The committee resorted to flattery. It declared emphatically that the Deputy Minister, with his background in the natural sciences, was the only person versed in all the department’s interests. And even should he be compelled to improvise, he knew a lot more about chemistry, mathematics, or nuclear physics than any other official in the Ministry. Without naming the Minister, Bulyagkov’s colleagues evoked his relative competence and made clear their belief that, when it came to science, the chief couldn’t hold a candle to his deputy. Their adulation reached such a level that Bulyagkov stood up, walked pensively around the conference room, and stopped at the big window. He looked down to the street, his view of it already blocked here and there by a canopy of leaves. Alexey knew what his colleagues feared above all: They feared that his refusal could result in their being deprived of the amenities offered by a trip to the West. They weren’t interested in science; they kept their eyes fixed on their privileges as Soviet representatives.

“What about the speech to the Swedish Academy?” he asked, acting hesitant again.

“Why not give the speech that was written for the Minister?”

“I can do that only if I do it in his name.”

“Of course! Good idea! Respectful gesture!” some of the officials cried. They saw a ray of hope, but Bulyagkov announced that he would accept the mission only on condition of a unanimous resolution of the Chamber. This proviso was met with agitated objections: The scheduled departure was only forty-eight hours away, and it would be impossible to convene the entire Chamber in such a short time. The Deputy Minister appreciated that, but he insisted that there be a memorandum recording the proceedings in detail and ratified in writing by the members of the Politburo. His colleagues, feeling that success was near, promised to provide him with such a document, and then someone remembered that two of the high-ranking comrades had profited from the spring weather and taken a jaunt to the Black Sea.

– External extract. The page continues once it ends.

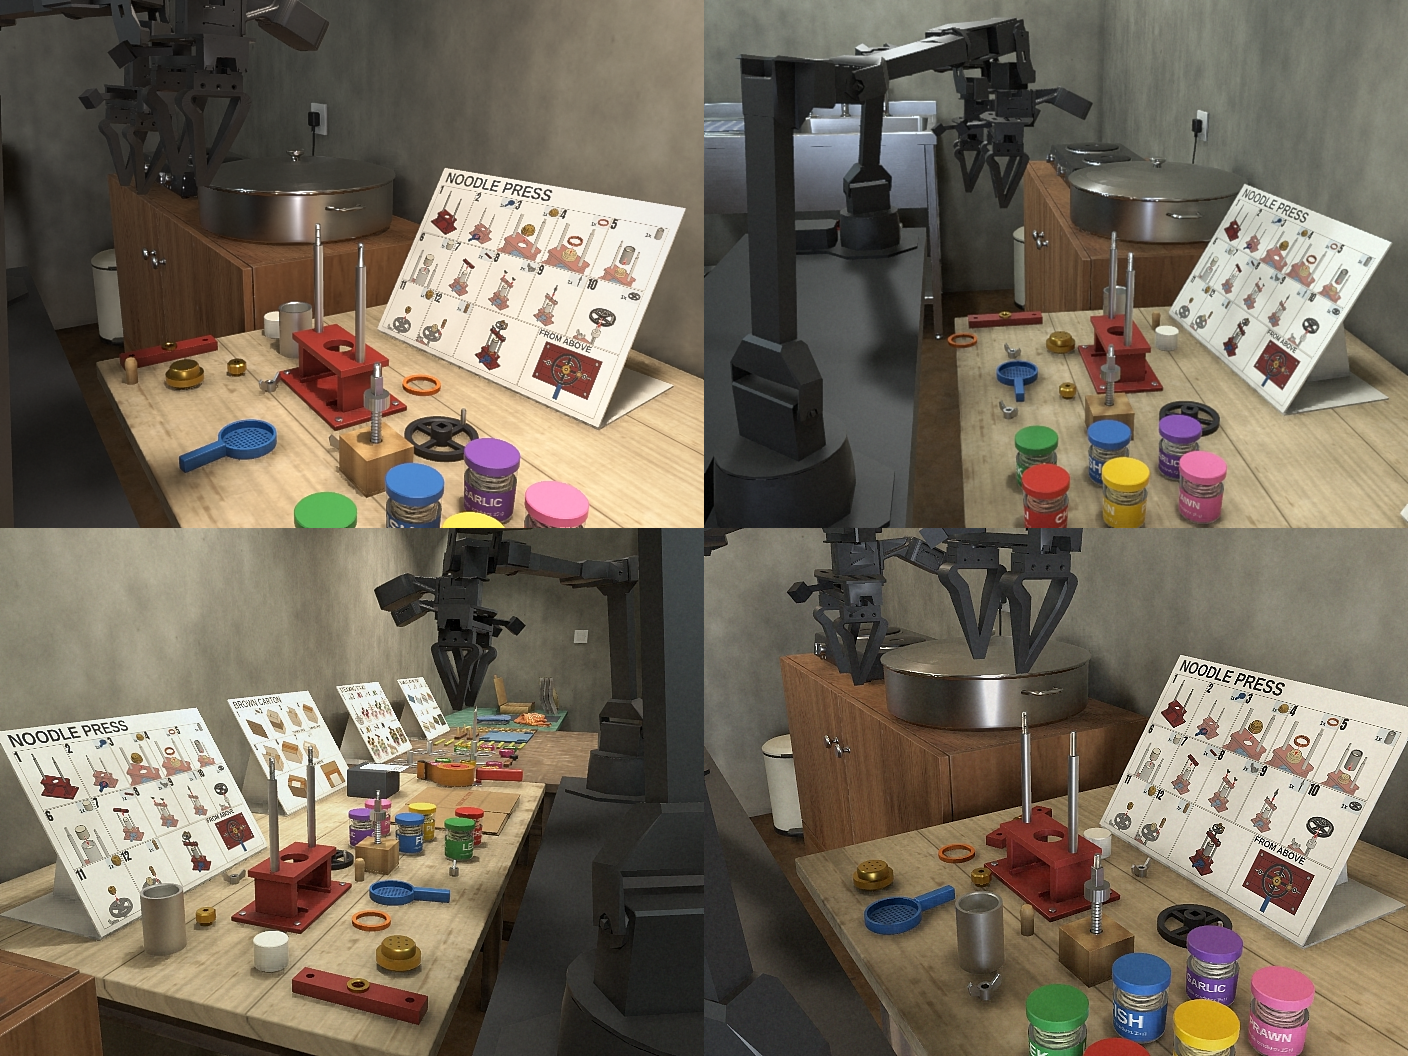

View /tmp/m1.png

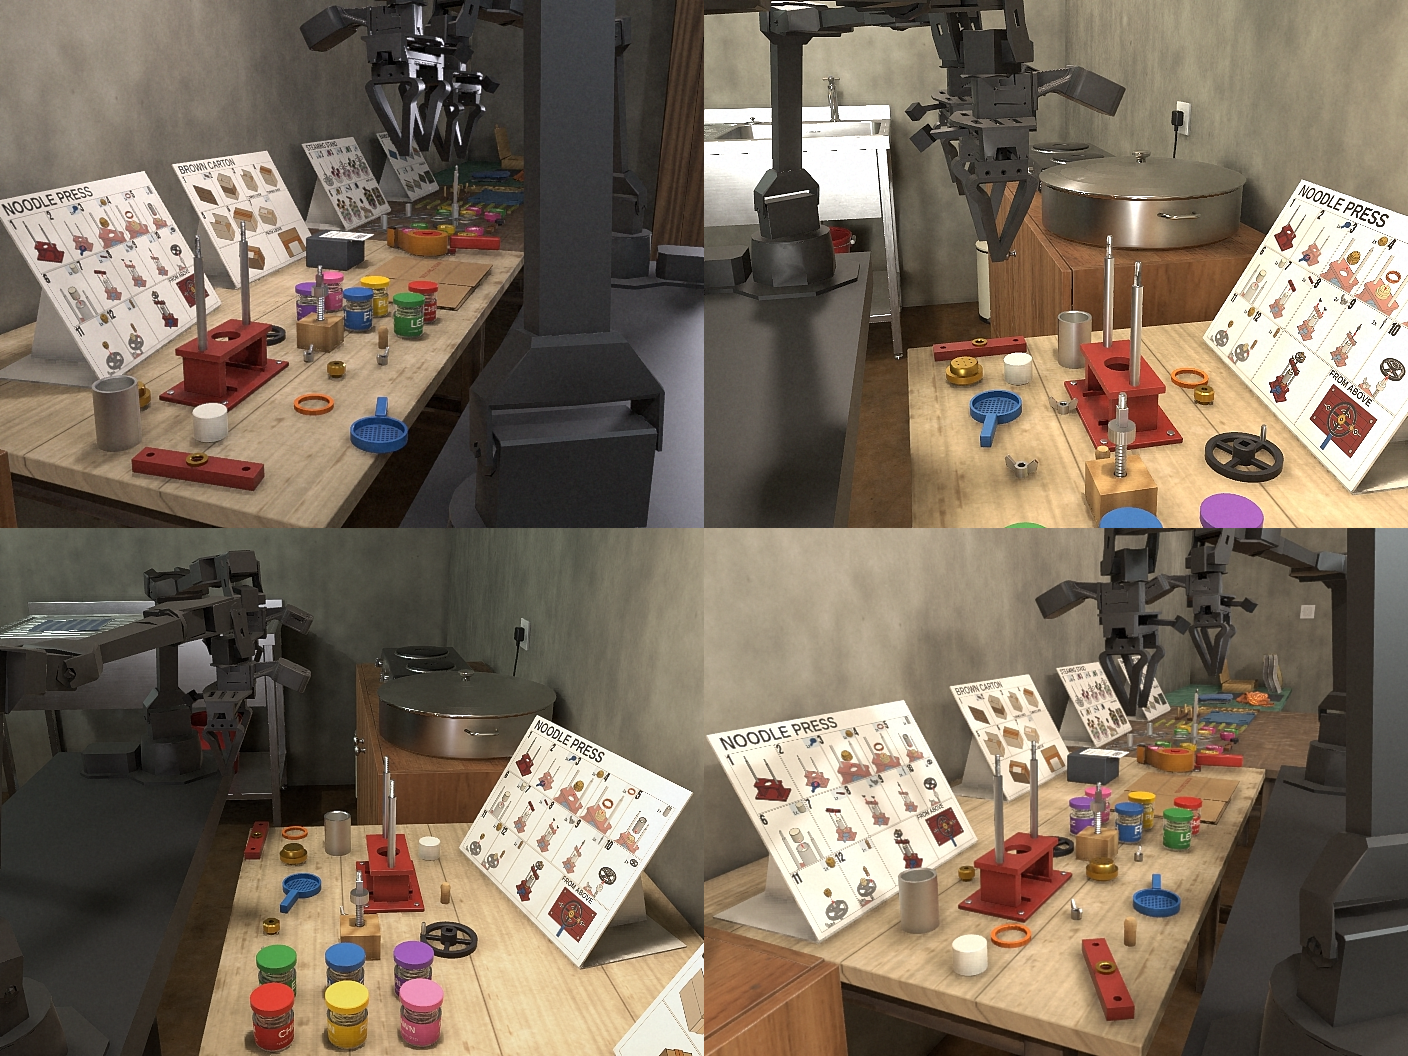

While the committee was discussing how the required memorandum could be ratified “telegraphically,” Bulyagkov was overcome by a serenity that he’d long had to do without. He’d assessed the men around him correctly and laid so many obstacles in their way that his departure would arouse no suspicion. These Russians, with their panicked need to shed the most flattering light on their performances in the little positions they’d striven so doggedly to occupy, would do everything to persuade him to agree to something that had been his plan from the very beginning. In these minutes, he saw the future in a larger dimension, and despite pangs of anxiety before the unknown, he felt that he was simultaneously at the end and at the beginning of something. He thought warmly about Anna’s call, shook off a brief moment of suspicion about her motives, and considered the possibilities for the following evening. He wanted their date to be splendid and affectionate, impressive and intimate. When he thought of the right place, he cracked a narrow smile. He announced to his colleagues that he would await further developments in his office. By way of precaution, he would have the Minister’s twenty-six-page speech of greeting sent to him, but he especially wanted to contact the Minister by telephone and offer him his sympathy and best wishes for a speedy recovery. The comrades in the conference room hailed this gesture.